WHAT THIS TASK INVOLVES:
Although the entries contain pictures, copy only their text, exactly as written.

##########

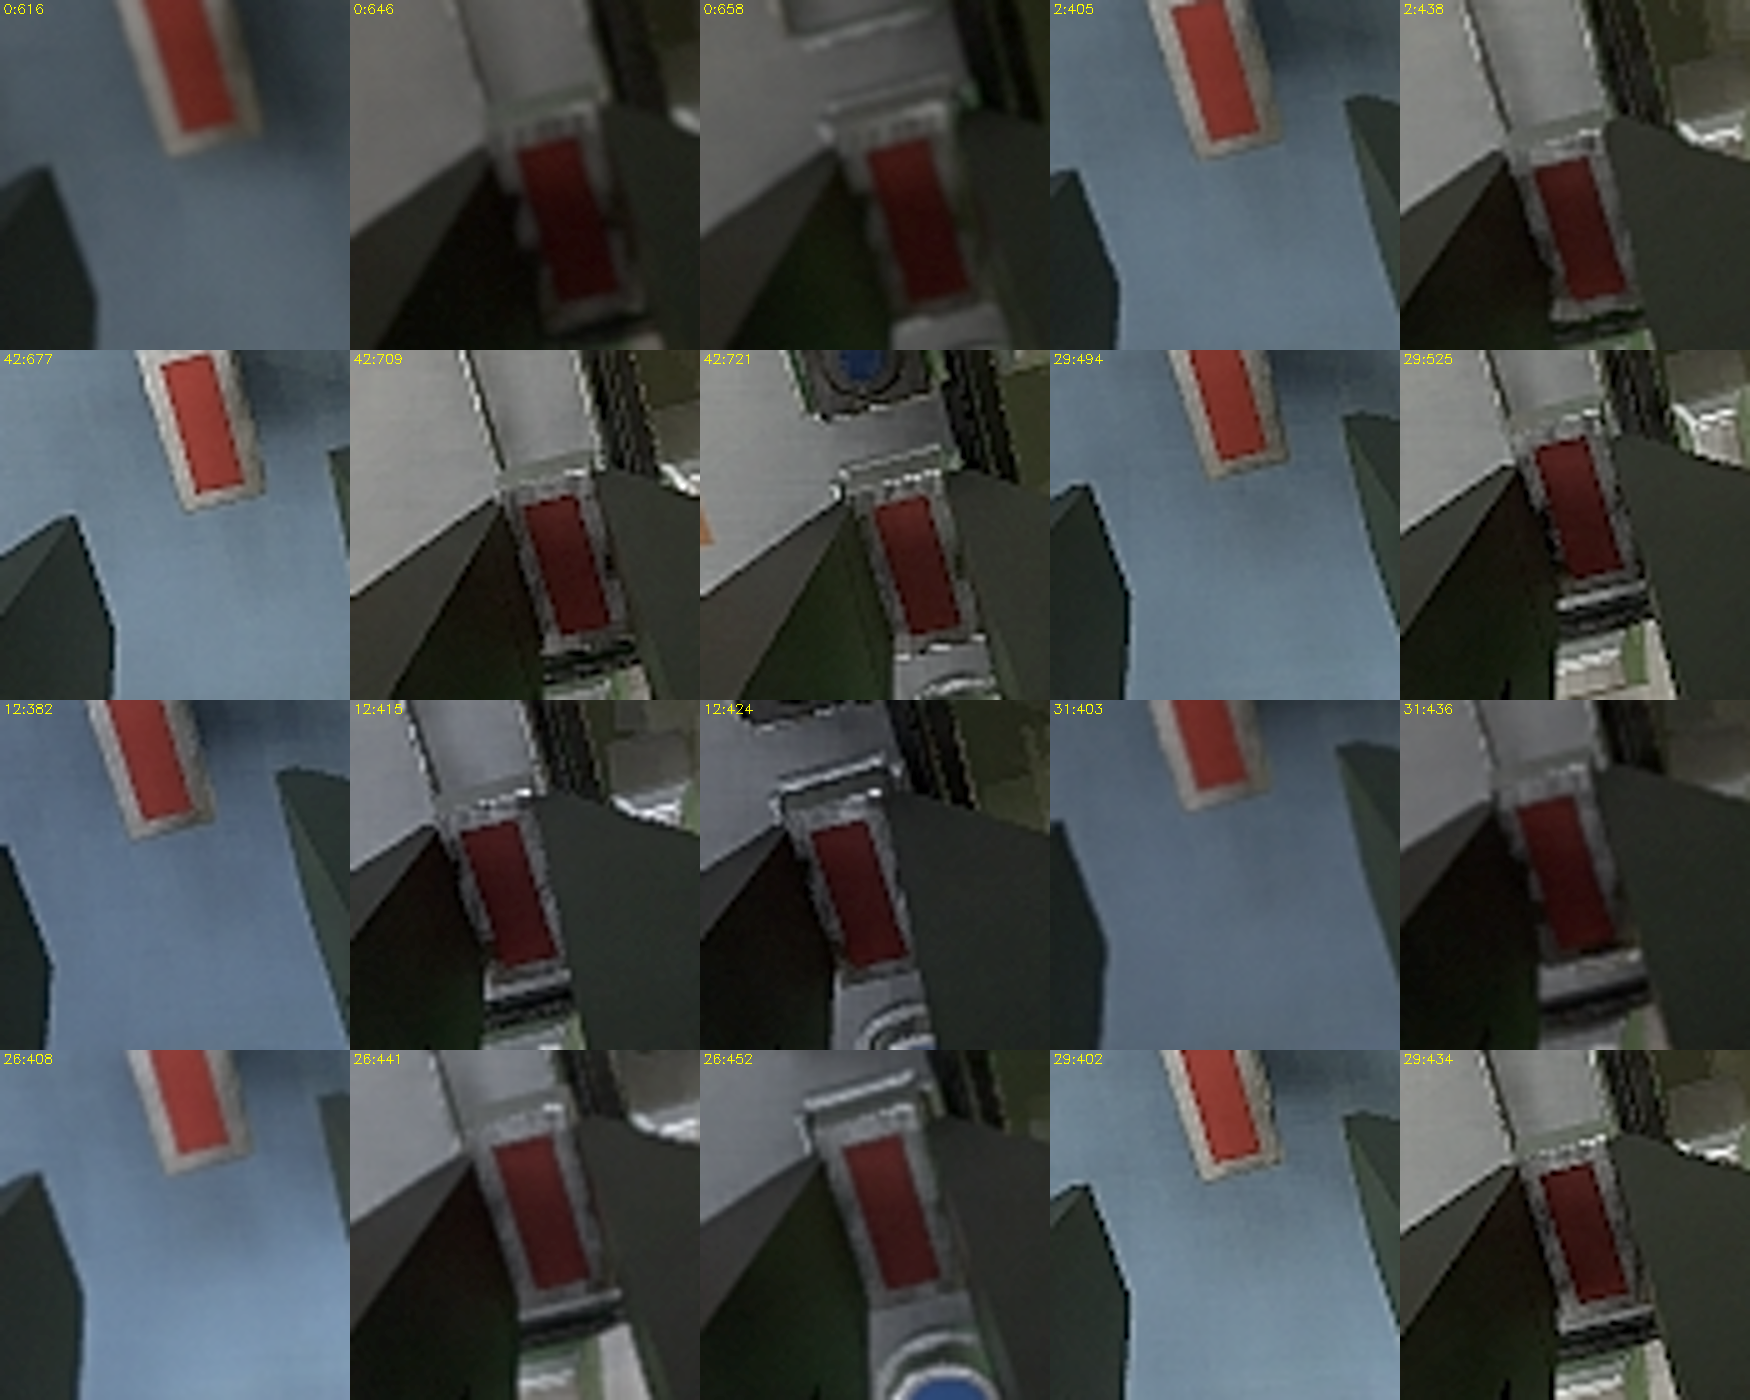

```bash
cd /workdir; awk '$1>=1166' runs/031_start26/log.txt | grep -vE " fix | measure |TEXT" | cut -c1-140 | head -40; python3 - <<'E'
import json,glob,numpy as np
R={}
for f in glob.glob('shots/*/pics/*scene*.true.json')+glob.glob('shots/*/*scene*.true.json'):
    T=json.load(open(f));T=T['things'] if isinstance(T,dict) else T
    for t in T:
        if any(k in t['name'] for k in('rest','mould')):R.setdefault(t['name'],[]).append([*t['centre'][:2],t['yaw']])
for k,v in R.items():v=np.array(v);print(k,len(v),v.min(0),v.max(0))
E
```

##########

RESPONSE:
```bash
cd /workdir; awk '$1>=1166' runs/031_start26/log.txt | grep -vE " fix | measure |TEXT" | cut -c1-140 | head -40; python3 - <<'E'
import json,glob,numpy as np
R={}
for f in glob.glob('shots/*/pics/*scene*.true.json')+glob.glob('shots/*/*scene*.true.json'):
    T=json.load(open(f));T=T['things'] if isinstance(T,dict) else T
    for t in T:
        if any(k in t['name'] for k in('rest','mould')):R.setdefault(t['name'],[]).append([*t['centre'][:2],t['yaw']])
for k,v in R.items():v=np.array(v);print(k,len(v),v.min(0),v.max(0))
E
```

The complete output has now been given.